«Ce serait une catastrophe si Macky Sall recevait Marie Le Pen»
Mamoudou Ibra Kane sur Rfi
Le premier tour de la présidentielle française, c’est dimanche. On a pu entendre les onze candidats sur RFI. Leur programme pour l’Afrique reste consultable sur notre site. Tous promettent d’en finir avec la Françafrique. Mais comment leur promesse est-elle perçue sur le continent ? Mamoudou Ibra Kane, directeur général du Groupe Futur Médias, répond aux questions de Christophe Boisbouvier de RFI.
RFI : Tous les candidats français promettent d’en finir avec la Françafrique. Est-ce que ça vous rassure ?
Mamoudou Ibra Kane : Moi, je n’y crois pas. Je pense que c’est une opération de charme en direction de l’Afrique, mais le continent africain ne doit pas être naïf. Le président Alpha Condé de la Guinée a, dit il y a quelques jours à l’Elysée, devant François Hollande, qu’il faut couper le cordon ombilical entre la France et l’Afrique.
Et sur la fin de la Françafrique, est-ce qu’il y a des candidats qui vous paraissent plus crédibles que d’autres parmi les onze actuels ?
Tous, justement, rejettent la Françafrique, mais il y a ce qu’on appelle la realpolitik.

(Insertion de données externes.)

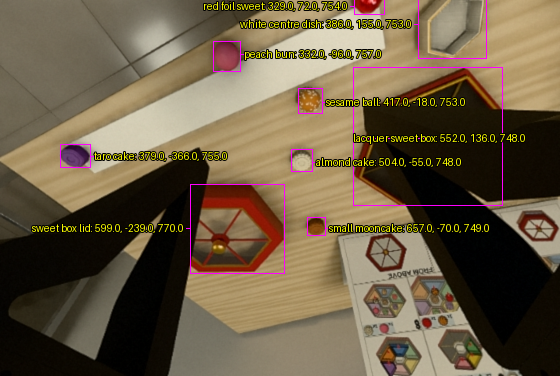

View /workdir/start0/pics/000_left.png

Entre le discours et la réalité de l’exercice du pouvoir, il y a un hiatus, il y a même l’Himalaya. Bockel, sous le gouvernement Sarkozy, a été proprement viré quand il a tenu ce discours contre la Françafrique. Je pense que tous seront rattrapés par la realpolitik.
Et pour en finir avec la Françafrique est-ce que vous faites plus confiance à la gauche ou à la droite française ?
Moi je reprends un peu le ni ni d’Emmanuel Macron : ni de gauche, ni de droite. Il a dit, avant de ravaler son propos, que la colonisation était un crime contre l’humanité. Il a évolué un peu en disant que c’est un crime contre l’humain. Je ne sais pas s’il y a une grosse différence. Macron, Fillon, Mélenchon ou Hamon – au passage Hamon a fait une partie de son enfance à Dakar – je ne crois pas que l’un soit plus africain que l’autre.
On l’avait dit de Jacques Chirac, de Sarkozy, aujourd’hui de François Hollande. Non, je pense que l’Afrique doit se départir de ces naïvetés, de ce paternalisme français, parce que pour moi c’est moins ce que le président français va faire comme dirigeant africain, que les populations africaines vont faire de cette relation entre l’Afrique et la France.
Vous parlez de la mémoire coloniale. C’est justement un sujet sur lequel il y a un grand écart. François Fillon refuse toute repentance, alors qu’Emmanuel Macron – vous l’avez dit – parle de crime contre l’humanité. Vu de Dakar, quel est le candidat qui rencontre le plus d’échos ?
Aucun. Dakar suit forcément avec intérêt ce qui se passe en France, mais je dois quand même le dire, beaucoup de Dakarois ont applaudi les propos d’Emmanuel Macron contre la colonisation. Il dit ce que beaucoup d’Africains, au fond, pensent. Mais ça n’en fait pas forcément le candidat de Dakar. D’autant plus que les Français eux-mêmes sont très indécis.
Après la visite de Marine Le Pen au Tchad – c’était le mois dernier – est-ce qu’il y a une banalisation des thèses du Front national même en Afrique ?
Banalisation, surtout pas. S’il y a une candidate qui n’est pas du tout la candidate de l’Afrique c’est quand même madame Marine Le Pen. Maintenant, tout cela participe d’un jeu politicien. Elle s’est rendue au Tchad et elle a été reçue par le président Déby, mais c’est la seule audience qu’elle a eu dans un palais présidentiel africain. Madame Marine Le Pen a une politique, a des idées qui sont totalement rejetées par l’Afrique.